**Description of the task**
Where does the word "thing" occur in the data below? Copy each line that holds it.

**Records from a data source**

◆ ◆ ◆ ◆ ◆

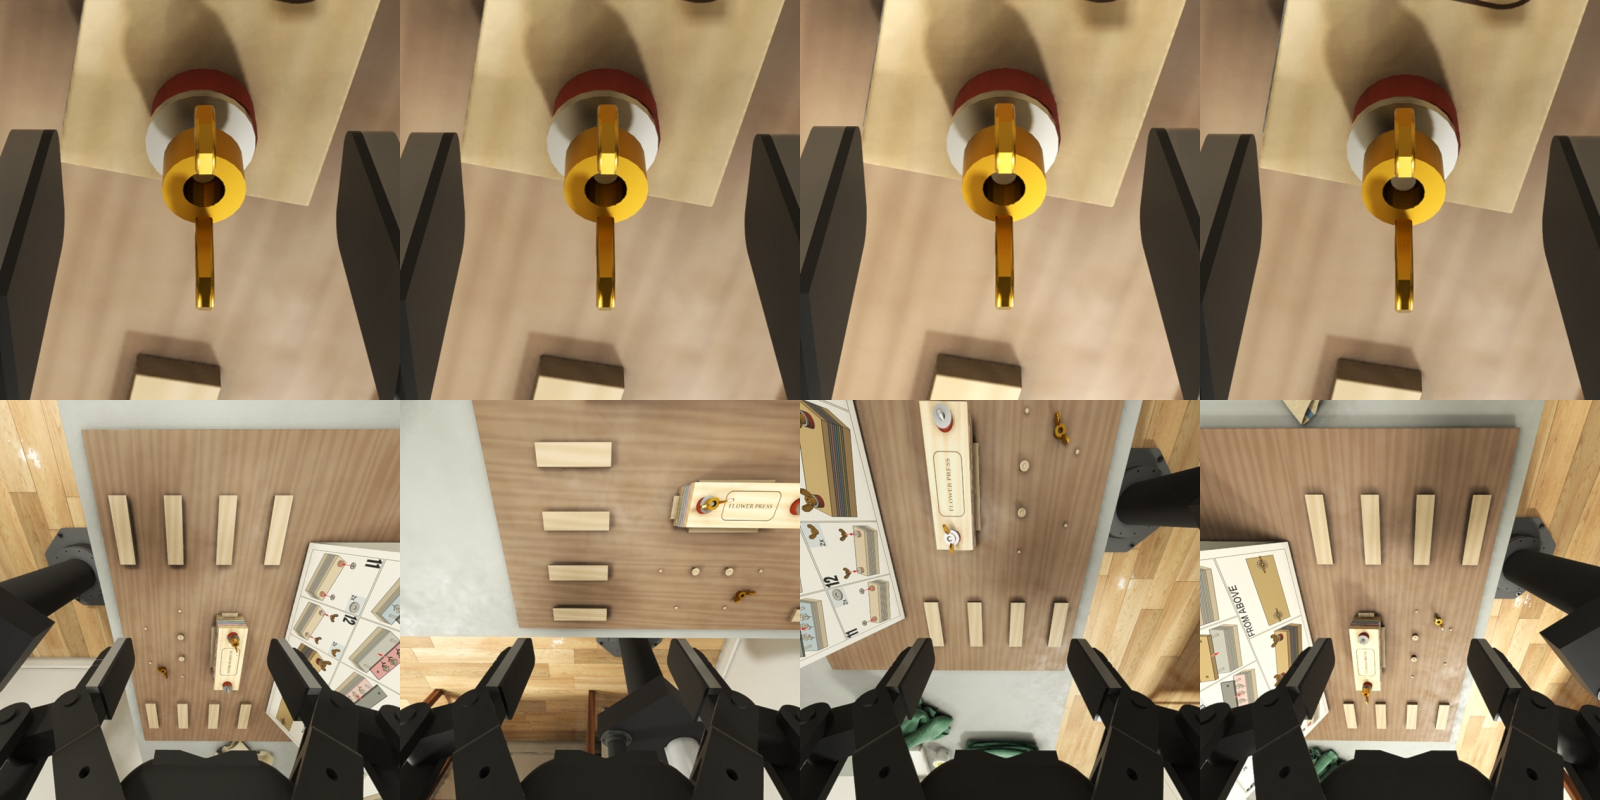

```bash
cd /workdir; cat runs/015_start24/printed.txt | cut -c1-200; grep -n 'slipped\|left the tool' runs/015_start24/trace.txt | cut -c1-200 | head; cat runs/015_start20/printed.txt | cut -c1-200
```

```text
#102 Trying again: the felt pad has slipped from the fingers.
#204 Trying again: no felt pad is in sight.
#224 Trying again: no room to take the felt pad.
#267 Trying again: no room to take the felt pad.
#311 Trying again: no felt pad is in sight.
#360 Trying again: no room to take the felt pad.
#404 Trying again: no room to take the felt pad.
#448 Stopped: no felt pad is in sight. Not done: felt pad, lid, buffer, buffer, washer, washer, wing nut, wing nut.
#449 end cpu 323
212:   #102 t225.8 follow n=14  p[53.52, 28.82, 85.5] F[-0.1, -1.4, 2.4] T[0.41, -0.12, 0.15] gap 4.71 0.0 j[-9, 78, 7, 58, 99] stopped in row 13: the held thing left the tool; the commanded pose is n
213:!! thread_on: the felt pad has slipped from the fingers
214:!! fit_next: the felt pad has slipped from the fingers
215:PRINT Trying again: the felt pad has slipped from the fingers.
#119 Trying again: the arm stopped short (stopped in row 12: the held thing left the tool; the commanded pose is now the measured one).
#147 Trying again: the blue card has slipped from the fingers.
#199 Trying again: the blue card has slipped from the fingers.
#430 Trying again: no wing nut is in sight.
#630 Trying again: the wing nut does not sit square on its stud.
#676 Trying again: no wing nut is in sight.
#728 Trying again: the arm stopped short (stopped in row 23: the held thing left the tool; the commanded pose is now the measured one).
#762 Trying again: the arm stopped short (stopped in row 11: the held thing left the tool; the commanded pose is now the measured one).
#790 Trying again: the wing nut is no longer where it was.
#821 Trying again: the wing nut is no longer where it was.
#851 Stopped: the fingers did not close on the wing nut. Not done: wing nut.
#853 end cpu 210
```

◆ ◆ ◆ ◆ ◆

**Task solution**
212:   #102 t225.8 follow n=14  p[53.52, 28.82, 85.5] F[-0.1, -1.4, 2.4] T[0.41, -0.12, 0.15] gap 4.71 0.0 j[-9, 78, 7, 58, 99] stopped in row 13: the held thing left the tool; the commanded pose is n
#119 Trying again: the arm stopped short (stopped in row 12: the held thing left the tool; the commanded pose is now the measured one).
#728 Trying again: the arm stopped short (stopped in row 23: the held thing left the tool; the commanded pose is now the measured one).
#762 Trying again: the arm stopped short (stopped in row 11: the held thing left the tool; the commanded pose is now the measured one).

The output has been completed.